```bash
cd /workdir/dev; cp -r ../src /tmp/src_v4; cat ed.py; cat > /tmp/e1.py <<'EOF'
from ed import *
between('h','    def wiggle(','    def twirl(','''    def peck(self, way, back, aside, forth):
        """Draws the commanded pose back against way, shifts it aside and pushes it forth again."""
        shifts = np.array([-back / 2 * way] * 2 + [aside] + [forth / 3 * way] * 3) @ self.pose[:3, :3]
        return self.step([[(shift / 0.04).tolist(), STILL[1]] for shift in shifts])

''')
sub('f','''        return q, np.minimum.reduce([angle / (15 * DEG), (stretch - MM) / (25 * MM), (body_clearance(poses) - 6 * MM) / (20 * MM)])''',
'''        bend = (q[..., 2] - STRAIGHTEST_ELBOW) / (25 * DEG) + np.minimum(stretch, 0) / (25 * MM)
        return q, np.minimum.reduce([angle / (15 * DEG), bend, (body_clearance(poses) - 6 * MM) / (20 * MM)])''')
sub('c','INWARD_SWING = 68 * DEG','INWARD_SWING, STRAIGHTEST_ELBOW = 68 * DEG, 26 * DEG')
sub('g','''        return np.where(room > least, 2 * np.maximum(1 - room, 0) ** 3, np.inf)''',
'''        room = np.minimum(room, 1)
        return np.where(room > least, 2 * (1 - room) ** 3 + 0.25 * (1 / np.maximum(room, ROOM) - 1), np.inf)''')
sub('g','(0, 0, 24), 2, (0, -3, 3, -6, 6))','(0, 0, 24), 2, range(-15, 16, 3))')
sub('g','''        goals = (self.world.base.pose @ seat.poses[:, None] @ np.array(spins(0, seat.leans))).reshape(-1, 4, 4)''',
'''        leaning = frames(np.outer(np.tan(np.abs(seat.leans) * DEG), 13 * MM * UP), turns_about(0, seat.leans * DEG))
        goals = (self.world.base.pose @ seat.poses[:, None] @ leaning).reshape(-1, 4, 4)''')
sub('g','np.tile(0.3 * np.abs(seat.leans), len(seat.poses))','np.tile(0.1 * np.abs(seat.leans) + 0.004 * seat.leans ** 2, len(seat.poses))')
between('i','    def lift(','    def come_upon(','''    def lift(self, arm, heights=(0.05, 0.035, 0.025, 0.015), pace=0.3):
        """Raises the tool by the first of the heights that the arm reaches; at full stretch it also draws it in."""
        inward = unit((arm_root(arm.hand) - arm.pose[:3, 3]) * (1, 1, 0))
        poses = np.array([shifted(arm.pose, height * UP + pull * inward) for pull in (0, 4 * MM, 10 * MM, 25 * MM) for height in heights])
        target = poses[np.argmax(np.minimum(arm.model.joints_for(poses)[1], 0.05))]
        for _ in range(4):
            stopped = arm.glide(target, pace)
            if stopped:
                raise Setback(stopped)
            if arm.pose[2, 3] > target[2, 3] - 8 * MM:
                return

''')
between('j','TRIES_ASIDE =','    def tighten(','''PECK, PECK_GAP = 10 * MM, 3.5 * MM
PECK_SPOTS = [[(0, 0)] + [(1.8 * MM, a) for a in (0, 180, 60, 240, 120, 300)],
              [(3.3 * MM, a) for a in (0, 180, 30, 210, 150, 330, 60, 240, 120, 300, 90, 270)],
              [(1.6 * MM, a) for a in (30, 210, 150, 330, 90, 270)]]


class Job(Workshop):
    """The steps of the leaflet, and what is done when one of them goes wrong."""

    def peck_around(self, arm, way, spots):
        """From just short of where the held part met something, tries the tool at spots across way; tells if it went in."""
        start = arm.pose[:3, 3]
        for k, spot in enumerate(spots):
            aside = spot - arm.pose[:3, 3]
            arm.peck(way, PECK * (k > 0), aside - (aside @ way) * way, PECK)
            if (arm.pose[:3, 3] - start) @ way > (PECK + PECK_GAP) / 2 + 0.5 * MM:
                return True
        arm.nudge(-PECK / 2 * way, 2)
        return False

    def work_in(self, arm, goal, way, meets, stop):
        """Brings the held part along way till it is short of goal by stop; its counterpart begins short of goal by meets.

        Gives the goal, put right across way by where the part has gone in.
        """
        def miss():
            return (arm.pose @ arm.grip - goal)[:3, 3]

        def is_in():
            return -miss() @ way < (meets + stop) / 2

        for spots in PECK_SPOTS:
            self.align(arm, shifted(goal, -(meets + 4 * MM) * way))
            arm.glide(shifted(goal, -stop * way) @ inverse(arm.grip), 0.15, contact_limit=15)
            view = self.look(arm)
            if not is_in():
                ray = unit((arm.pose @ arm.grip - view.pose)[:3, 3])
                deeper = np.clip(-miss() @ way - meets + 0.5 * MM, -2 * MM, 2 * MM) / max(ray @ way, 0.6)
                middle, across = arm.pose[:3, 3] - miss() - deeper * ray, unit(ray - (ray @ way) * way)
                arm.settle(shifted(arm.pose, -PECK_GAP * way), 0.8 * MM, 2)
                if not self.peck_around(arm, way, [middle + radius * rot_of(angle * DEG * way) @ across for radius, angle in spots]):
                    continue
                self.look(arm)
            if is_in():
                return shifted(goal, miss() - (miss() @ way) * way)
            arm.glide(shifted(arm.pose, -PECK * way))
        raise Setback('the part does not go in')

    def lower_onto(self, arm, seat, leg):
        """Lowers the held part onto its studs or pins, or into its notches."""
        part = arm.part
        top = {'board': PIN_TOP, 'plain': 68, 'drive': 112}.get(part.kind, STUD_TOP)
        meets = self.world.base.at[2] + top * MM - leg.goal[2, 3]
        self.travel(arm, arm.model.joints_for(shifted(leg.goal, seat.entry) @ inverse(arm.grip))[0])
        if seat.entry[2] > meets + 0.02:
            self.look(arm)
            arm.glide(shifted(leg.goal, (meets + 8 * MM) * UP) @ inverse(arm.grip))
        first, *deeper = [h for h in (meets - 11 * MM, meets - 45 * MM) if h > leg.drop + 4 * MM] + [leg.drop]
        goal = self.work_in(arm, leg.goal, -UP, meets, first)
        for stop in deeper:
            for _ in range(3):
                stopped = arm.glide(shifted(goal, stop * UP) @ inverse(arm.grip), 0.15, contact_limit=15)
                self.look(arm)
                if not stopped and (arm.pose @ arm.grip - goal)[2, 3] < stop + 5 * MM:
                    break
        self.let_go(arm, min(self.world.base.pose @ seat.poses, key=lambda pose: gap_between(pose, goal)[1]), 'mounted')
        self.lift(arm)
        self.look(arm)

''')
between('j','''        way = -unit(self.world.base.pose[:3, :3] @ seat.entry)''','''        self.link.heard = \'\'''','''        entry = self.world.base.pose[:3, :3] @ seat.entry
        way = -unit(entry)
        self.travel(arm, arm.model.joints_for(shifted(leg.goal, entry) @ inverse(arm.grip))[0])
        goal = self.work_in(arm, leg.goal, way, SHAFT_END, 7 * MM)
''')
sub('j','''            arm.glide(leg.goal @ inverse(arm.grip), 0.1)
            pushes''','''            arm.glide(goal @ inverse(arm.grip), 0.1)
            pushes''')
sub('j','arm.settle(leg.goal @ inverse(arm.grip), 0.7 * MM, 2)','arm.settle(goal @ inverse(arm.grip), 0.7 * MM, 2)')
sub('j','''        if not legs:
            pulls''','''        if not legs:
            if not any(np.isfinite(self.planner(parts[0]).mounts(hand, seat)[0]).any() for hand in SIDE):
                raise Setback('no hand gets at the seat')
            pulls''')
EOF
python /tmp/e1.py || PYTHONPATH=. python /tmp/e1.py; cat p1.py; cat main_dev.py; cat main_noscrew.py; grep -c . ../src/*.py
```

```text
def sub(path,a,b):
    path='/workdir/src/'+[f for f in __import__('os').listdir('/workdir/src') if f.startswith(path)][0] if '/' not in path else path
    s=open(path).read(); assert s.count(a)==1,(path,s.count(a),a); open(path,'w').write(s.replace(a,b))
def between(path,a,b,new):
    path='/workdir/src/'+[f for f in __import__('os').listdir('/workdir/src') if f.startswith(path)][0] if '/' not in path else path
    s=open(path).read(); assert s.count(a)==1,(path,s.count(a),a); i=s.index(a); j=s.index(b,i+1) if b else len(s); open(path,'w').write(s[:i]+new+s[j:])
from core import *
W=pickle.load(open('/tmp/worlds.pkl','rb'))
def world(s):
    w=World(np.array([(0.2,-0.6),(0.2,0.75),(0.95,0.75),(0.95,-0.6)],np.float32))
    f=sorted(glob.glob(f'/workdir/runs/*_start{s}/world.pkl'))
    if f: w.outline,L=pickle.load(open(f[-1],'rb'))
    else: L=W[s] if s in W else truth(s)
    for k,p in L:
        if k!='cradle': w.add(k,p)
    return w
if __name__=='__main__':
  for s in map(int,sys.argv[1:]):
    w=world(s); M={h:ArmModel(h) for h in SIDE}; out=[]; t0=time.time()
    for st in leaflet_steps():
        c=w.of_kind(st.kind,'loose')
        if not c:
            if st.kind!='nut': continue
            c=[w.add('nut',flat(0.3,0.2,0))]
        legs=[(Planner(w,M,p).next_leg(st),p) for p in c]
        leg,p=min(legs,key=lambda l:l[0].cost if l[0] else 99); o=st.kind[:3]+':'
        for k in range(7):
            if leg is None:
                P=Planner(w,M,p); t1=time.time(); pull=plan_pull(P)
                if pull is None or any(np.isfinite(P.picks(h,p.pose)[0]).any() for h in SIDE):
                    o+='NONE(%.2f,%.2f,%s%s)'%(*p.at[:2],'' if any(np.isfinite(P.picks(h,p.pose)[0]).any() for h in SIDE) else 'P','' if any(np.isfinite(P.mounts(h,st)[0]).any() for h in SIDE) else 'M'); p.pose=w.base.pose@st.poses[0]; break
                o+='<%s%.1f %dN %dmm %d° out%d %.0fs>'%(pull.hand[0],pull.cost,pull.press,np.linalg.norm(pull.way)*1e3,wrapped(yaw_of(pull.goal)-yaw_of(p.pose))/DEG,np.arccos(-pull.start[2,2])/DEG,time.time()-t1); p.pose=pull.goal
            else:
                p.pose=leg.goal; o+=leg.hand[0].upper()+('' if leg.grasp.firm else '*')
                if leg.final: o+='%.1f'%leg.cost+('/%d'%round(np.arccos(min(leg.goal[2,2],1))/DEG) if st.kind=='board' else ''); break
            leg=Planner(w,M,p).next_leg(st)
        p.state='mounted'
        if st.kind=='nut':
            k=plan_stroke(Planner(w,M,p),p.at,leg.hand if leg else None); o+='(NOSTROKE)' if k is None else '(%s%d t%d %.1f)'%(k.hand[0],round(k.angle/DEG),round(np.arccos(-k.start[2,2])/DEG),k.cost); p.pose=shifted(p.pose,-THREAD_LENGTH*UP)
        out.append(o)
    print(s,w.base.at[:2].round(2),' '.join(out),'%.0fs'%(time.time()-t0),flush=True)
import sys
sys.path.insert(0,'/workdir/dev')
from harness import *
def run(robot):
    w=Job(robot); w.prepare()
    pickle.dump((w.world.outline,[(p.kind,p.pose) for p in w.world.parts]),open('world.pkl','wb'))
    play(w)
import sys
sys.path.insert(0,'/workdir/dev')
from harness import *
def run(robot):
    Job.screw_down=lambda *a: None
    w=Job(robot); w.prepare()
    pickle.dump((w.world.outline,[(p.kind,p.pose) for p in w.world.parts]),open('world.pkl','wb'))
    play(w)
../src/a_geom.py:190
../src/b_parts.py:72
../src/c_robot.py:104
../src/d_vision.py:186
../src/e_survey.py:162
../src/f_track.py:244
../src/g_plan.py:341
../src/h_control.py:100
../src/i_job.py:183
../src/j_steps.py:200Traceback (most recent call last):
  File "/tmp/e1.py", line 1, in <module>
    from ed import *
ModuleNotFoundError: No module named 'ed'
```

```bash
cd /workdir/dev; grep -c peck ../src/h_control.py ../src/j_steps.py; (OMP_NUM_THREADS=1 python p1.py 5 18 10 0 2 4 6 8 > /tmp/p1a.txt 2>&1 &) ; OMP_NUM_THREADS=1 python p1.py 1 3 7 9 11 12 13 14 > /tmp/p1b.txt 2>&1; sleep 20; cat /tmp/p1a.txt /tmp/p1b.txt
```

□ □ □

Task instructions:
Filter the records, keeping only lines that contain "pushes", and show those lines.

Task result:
        """Draws the commanded pose back against way, shifts it aside and pushes it forth again."""
            pushes''','''            arm.glide(goal @ inverse(arm.grip), 0.1)
            pushes''')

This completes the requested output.